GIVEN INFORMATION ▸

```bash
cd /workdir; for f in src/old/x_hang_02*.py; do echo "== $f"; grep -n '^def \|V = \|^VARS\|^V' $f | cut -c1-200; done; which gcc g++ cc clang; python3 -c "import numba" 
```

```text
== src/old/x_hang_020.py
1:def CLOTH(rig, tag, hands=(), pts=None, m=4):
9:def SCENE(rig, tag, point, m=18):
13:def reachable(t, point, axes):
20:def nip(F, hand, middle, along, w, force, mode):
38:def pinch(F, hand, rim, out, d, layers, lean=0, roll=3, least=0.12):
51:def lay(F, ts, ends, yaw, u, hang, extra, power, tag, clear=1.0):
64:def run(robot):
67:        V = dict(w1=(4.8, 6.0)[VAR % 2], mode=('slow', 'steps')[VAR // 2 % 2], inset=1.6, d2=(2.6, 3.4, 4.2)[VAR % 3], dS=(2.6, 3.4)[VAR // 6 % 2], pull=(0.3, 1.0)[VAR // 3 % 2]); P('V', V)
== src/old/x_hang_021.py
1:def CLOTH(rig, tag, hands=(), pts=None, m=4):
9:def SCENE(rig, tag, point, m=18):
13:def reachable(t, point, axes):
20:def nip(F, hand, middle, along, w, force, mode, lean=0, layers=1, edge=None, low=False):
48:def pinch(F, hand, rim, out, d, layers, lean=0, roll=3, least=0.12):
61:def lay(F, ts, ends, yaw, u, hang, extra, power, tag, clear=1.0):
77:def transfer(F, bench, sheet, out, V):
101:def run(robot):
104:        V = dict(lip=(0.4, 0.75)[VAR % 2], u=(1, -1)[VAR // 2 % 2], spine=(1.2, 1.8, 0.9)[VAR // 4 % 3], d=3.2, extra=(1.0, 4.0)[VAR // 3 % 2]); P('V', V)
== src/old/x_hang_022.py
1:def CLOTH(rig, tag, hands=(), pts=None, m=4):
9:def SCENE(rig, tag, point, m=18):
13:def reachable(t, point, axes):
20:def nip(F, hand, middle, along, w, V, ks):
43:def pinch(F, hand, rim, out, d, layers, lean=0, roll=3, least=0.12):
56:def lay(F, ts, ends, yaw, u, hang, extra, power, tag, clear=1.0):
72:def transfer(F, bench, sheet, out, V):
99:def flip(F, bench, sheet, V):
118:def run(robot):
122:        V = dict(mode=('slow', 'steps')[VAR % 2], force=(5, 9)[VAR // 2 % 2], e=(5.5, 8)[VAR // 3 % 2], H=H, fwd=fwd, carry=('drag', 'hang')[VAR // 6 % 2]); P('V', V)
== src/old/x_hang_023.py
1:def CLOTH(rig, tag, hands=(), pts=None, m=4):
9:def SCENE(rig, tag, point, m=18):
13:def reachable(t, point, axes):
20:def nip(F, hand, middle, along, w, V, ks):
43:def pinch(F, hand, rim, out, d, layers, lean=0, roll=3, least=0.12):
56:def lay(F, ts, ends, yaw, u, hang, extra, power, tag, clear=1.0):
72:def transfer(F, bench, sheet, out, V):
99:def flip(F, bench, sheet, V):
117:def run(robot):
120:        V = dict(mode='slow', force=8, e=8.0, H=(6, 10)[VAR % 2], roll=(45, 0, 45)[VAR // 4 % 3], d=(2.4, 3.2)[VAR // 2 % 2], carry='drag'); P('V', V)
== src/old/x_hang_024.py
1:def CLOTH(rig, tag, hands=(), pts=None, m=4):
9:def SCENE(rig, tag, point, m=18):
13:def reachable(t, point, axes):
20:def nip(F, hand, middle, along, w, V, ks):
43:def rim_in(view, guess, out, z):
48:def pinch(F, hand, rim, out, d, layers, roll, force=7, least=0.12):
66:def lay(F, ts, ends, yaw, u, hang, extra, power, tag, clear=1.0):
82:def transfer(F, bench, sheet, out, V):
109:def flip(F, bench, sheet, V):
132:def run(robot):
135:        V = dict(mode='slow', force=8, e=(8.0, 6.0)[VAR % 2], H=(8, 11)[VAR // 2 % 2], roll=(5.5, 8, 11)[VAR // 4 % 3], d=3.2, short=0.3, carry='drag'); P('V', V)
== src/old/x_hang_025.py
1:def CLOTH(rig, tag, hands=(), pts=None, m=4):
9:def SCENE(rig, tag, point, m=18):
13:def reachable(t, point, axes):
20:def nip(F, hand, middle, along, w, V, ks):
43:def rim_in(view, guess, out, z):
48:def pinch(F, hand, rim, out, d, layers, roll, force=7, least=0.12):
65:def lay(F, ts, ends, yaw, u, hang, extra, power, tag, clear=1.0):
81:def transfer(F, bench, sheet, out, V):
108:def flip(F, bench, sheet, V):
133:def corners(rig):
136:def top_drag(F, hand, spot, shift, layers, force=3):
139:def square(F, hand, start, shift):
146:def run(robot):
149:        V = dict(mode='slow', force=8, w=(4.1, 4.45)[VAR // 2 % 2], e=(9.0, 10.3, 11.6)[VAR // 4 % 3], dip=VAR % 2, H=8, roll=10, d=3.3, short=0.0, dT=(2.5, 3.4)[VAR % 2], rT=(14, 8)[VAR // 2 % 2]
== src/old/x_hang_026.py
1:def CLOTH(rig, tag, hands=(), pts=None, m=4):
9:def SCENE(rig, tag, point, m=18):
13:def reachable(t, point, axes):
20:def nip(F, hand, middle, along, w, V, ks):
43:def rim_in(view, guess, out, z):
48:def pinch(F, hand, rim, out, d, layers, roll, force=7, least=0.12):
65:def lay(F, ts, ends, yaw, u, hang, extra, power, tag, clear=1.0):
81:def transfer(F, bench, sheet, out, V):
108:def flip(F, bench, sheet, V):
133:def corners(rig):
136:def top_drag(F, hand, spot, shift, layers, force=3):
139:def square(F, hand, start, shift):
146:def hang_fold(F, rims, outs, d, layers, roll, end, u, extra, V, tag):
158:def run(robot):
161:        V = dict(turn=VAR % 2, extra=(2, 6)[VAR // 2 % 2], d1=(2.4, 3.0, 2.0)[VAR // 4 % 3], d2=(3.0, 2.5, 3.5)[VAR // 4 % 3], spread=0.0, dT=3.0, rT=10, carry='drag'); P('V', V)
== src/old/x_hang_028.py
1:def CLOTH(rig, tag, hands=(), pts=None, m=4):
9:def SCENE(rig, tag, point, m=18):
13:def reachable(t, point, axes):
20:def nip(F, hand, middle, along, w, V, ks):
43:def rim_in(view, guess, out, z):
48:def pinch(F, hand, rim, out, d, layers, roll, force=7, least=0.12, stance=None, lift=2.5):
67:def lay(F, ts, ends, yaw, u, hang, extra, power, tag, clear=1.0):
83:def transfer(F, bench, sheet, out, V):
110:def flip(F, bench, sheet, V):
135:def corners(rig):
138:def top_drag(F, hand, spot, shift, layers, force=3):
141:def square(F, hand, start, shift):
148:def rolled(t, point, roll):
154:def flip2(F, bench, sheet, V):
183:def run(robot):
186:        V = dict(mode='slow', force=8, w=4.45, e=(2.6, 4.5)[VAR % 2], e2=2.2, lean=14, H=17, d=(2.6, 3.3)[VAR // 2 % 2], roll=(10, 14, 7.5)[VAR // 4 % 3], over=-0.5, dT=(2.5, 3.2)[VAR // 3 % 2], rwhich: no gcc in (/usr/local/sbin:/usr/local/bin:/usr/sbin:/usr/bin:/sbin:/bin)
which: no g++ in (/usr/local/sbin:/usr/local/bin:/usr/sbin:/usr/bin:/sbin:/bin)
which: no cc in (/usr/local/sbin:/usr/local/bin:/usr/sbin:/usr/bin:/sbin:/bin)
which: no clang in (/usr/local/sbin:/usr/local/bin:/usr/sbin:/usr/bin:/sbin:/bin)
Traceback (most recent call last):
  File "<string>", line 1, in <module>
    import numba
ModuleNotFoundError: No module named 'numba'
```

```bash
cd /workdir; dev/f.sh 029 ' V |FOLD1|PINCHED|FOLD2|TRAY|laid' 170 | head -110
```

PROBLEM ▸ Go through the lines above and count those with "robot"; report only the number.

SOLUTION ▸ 8